I am learning C and I have written the following strcat function:
char * stringcat(const char* s1, const char* s2) {
int length_of_strings = strlen(s1) + strlen(s2);
char s3[length_of_strings + 1]; // add one for \0 at the end
int idx = 0;
for(int i=0; (s3[idx]=s1[i]) != 0; idx++, i++);
for(int i=0; (s3[idx]=s2[i]) != 0; idx++, i++);
s3[idx+1] = '\0';
// s3 is a character array;
// how to get a pointer to a character array?
char * s = s3;
return s;
}
That part that looks odd to me is where I have to "re-assign" the character array to a pointer, otherwise C complains that my return is a memory address. I also tried "casting" the return value to (char *) s3, but that didn't work either.
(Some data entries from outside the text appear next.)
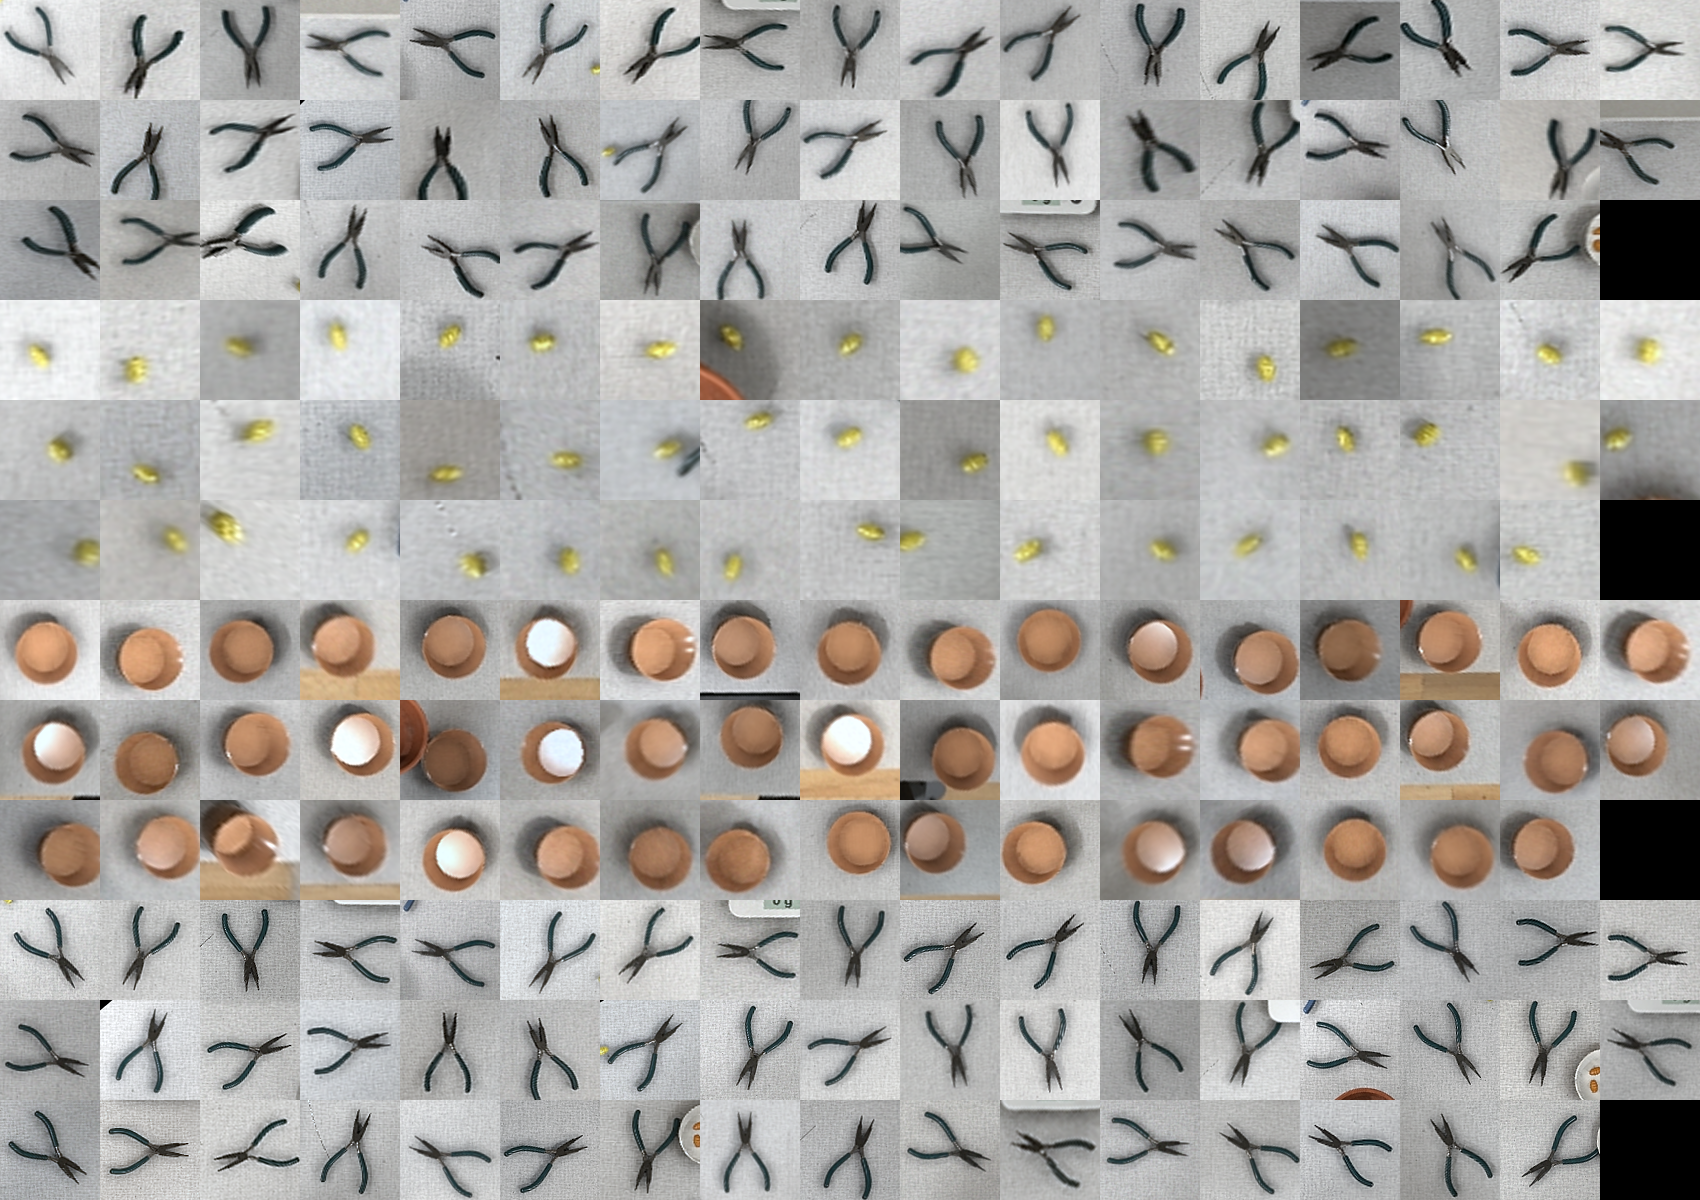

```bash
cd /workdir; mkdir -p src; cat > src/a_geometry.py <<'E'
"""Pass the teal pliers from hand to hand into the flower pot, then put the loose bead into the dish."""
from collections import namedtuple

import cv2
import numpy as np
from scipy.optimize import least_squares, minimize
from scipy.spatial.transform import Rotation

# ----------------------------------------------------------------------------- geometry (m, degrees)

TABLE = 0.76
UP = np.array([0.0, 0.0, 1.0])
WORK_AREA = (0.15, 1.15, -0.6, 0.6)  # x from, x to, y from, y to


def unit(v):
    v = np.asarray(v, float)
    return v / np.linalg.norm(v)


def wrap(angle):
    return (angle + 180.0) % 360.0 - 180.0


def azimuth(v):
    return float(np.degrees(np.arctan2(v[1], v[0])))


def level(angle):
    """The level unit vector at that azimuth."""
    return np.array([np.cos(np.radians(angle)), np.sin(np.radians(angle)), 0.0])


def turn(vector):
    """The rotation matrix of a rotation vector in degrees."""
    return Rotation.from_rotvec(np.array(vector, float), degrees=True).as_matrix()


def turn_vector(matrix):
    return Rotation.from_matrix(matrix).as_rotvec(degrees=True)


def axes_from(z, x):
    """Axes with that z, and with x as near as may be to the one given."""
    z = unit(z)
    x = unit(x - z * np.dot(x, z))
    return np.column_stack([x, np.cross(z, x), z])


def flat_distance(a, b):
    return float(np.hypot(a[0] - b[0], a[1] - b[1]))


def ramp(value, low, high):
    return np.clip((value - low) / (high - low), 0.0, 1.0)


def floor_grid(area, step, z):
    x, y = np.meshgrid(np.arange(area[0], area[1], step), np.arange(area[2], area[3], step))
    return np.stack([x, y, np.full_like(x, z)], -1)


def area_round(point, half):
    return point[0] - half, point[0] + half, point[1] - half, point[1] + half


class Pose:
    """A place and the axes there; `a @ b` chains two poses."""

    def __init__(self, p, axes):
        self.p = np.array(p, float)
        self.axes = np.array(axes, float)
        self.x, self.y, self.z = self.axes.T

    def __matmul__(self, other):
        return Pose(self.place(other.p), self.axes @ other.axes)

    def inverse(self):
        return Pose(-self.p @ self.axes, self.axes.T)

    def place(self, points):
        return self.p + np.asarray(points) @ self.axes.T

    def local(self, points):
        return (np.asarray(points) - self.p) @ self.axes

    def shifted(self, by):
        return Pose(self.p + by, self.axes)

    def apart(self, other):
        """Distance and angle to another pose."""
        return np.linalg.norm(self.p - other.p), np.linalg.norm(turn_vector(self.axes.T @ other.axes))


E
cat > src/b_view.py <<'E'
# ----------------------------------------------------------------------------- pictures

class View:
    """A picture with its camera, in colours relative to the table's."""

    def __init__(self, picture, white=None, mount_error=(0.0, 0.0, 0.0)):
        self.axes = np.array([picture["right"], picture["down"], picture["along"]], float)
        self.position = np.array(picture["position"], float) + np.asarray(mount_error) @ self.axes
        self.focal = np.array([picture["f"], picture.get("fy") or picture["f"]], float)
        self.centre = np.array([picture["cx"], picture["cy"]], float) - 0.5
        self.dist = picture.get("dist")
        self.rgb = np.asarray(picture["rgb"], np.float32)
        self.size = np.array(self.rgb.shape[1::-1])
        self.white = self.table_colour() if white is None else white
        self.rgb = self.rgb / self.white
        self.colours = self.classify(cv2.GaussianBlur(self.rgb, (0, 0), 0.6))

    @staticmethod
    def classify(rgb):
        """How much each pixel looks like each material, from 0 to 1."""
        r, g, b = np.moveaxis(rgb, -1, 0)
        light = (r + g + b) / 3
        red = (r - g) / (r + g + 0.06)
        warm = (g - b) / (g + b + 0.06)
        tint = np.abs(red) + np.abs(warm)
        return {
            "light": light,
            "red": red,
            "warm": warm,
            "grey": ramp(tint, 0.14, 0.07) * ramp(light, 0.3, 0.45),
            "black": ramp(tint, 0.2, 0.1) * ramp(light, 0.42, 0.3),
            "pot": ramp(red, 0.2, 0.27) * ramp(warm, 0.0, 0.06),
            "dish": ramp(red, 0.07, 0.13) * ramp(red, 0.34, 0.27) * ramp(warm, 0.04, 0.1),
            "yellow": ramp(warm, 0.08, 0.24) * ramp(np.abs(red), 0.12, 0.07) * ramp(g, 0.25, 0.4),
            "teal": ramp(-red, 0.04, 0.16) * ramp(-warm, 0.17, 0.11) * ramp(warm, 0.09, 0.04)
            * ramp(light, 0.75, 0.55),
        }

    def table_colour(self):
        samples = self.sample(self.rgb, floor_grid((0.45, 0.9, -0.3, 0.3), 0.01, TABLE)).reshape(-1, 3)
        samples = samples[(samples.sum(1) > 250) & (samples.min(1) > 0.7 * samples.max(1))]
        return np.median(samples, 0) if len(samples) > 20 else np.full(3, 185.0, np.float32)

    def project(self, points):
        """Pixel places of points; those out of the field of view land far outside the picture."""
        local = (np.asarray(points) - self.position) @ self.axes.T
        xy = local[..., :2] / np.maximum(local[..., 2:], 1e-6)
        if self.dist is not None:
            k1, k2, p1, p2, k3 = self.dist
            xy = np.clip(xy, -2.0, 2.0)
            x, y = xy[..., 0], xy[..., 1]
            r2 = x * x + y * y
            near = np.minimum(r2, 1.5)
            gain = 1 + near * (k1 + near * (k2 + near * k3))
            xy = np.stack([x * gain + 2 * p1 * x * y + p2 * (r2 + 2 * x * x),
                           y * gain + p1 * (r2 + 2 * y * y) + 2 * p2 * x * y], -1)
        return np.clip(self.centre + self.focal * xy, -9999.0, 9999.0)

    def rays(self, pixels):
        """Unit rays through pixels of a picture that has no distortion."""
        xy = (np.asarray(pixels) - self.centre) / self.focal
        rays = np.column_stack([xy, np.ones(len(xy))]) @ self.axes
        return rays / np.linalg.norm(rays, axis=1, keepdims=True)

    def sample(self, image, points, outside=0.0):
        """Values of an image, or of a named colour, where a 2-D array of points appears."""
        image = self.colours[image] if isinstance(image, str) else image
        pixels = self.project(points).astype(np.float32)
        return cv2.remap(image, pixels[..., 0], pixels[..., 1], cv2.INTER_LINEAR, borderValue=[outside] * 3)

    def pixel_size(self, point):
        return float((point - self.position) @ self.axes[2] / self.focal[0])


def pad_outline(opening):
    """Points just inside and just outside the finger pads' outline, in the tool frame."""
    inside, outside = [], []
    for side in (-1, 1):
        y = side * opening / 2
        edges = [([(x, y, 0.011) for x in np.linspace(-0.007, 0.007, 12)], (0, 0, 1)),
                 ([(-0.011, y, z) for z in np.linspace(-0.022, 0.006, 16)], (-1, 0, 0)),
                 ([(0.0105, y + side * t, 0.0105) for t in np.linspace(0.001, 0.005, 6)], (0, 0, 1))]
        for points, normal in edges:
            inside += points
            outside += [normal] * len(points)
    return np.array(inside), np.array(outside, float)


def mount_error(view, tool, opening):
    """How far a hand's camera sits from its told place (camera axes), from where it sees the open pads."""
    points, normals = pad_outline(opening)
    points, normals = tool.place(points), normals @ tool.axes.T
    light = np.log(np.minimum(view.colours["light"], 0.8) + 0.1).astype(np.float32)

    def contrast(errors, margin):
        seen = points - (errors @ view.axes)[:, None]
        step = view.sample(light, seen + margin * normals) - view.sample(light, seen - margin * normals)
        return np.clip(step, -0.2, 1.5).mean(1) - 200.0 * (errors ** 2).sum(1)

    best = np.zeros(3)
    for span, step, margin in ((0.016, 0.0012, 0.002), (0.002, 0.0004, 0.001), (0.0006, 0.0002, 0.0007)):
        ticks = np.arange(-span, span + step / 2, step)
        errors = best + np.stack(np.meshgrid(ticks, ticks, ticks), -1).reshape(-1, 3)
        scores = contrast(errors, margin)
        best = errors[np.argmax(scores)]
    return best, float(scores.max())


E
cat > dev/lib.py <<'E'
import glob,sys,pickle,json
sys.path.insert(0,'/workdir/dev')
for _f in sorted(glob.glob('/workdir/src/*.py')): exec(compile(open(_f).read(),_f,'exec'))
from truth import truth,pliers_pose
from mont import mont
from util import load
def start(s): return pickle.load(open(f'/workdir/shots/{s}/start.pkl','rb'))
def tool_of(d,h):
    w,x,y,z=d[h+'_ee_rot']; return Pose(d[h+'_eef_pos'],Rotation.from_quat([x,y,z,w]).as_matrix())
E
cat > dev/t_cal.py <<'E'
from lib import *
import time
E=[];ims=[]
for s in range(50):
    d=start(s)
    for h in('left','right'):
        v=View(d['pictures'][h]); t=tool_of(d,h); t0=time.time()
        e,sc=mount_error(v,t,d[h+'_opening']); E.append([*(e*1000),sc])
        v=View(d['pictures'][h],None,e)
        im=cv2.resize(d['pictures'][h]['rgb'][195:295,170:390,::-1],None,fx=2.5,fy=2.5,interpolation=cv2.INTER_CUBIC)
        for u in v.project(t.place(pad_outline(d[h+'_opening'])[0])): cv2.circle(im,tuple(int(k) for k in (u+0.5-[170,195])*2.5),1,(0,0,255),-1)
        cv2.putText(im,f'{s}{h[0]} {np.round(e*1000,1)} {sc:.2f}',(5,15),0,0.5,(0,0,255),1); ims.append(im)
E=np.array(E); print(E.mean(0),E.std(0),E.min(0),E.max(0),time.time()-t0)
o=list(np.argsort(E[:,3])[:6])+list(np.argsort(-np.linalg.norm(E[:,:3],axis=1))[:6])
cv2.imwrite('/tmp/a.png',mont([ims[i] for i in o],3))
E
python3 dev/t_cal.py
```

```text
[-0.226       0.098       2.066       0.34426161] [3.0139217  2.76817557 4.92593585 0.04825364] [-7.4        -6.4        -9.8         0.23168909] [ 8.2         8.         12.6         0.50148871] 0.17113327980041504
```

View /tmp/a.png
What is the most common way to do this "conversion"? Is this a common pattern in C programs?
There are many ways to handle this situation, but returning a pointer to stack-allocated memory inside the function isn't one of them (the behavior is undefined; consider this memory untouchable once the function returns).
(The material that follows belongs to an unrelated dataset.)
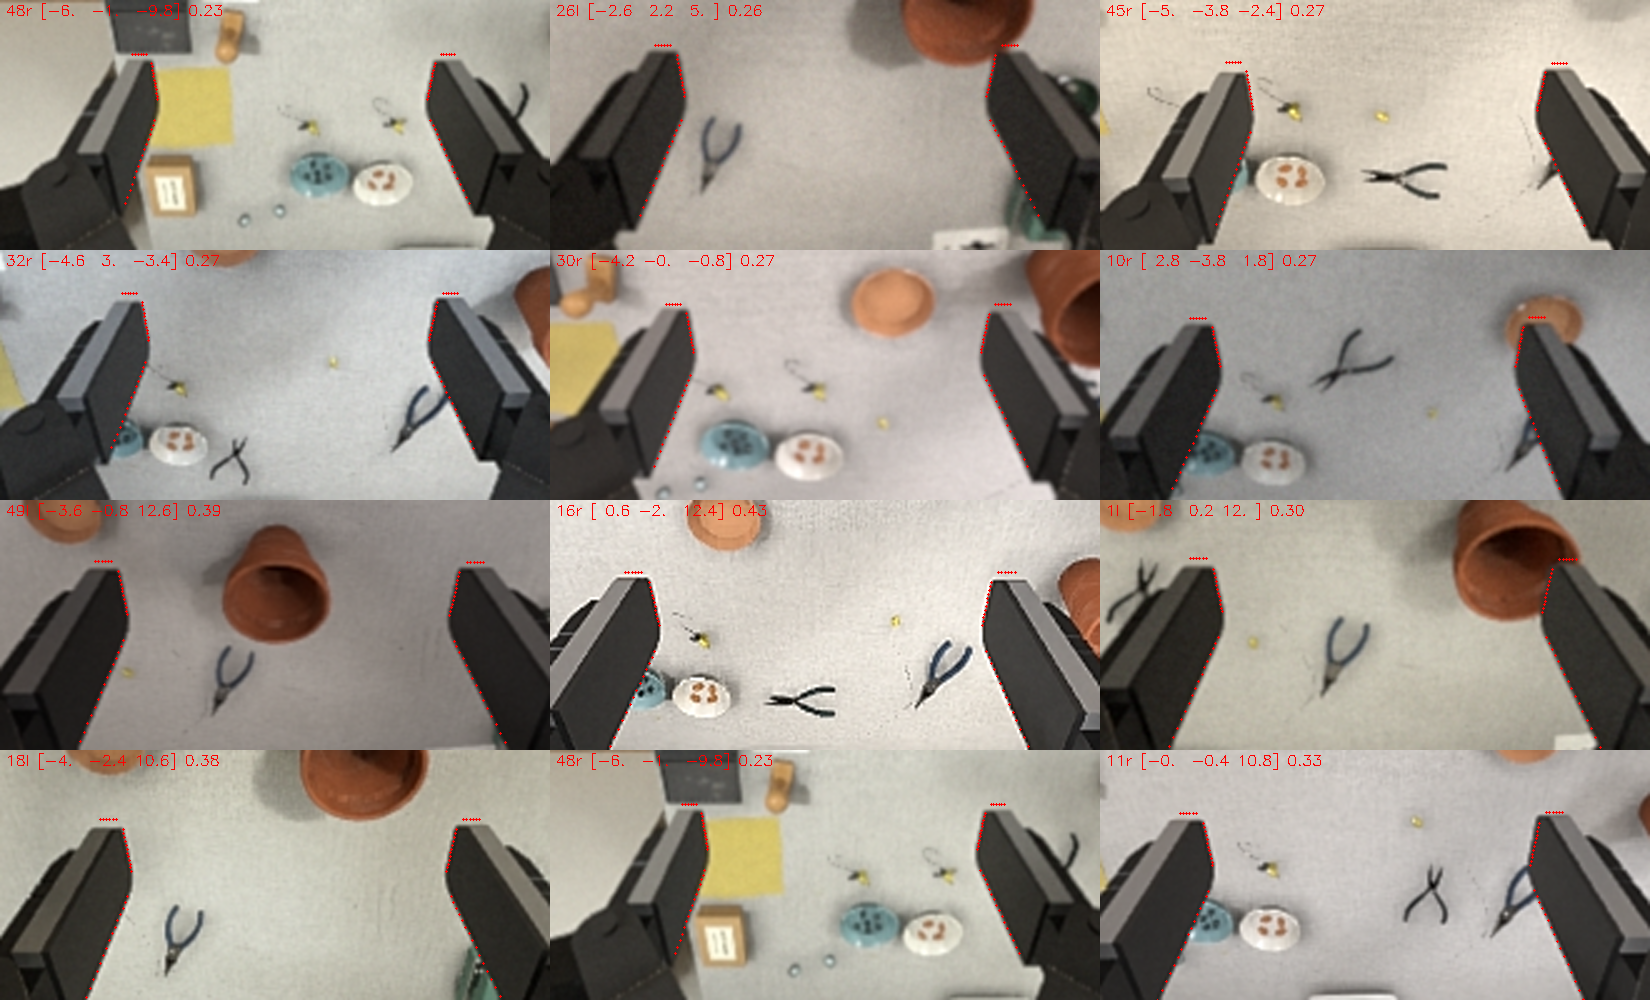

One approach is to allocate heap memory using malloc inside the function, build the result string, then return the pointer to the newly allocated memory with the understanding that the caller is responsible for freeing the memory.
Here's an example of this:
#include <stdio.h>
#include <stdlib.h>
#include <string.h>
char *stringcat(const char* s1, const char* s2) {
int i = 0;
int s1_len = strlen(s1);
int s2_len = strlen(s2);
char *result = malloc(s1_len + s2_len + 1);
result[s1_len+s2_len] = '\0';
for (int j = 0; j < s1_len; j++) {
result[i++] = s1[j];
}
for (int j = 0; j < s2_len; j++) {
result[i++] = s2[j];
}
return result;
}
int main(void) {
char *cat = stringcat("hello ", "world");
printf("%s\n", cat); // => hello world
free(cat);
return 0;
}
Another approach is for the caller to handle all of the memory management, which is similar to how strcat behaves:
/* Append SRC on the end of DEST. */
char *
STRCAT (char *dest, const char *src)
{
strcpy (dest + strlen (dest), src);
return dest;
}
man says:
The strcat() function appends the src string to the dest string, overwriting the terminating null byte ('\0') at the end of dest, and then adds a terminating null byte. The strings may not overlap, and the dest string must have enough space for the result. If dest is not large enough, program behavior is unpredictable; buffer overruns are a favorite avenue for attacking secure programs.
The problem isn't converting from array to pointer; that happens all the time implicitly, and it's no big deal. Your problem is you've just returned a pointer to invalid memory. The array you allocated in the function disappears when the function returns, and dereferencing a pointer to that array is undefined behavior (returning the pointer isn't technically illegal, but any good compiler warns you, because a pointer that is never dereferenced is usually pretty useless).
If you want to return a new array with the concatenated string, you must use dynamically allocated memory, e.g. from malloc/calloc; making the array static would also work (it would now be persistent global memory), but it would make your function both non-reentrant and non-threadsafe, so it's usually frowned on.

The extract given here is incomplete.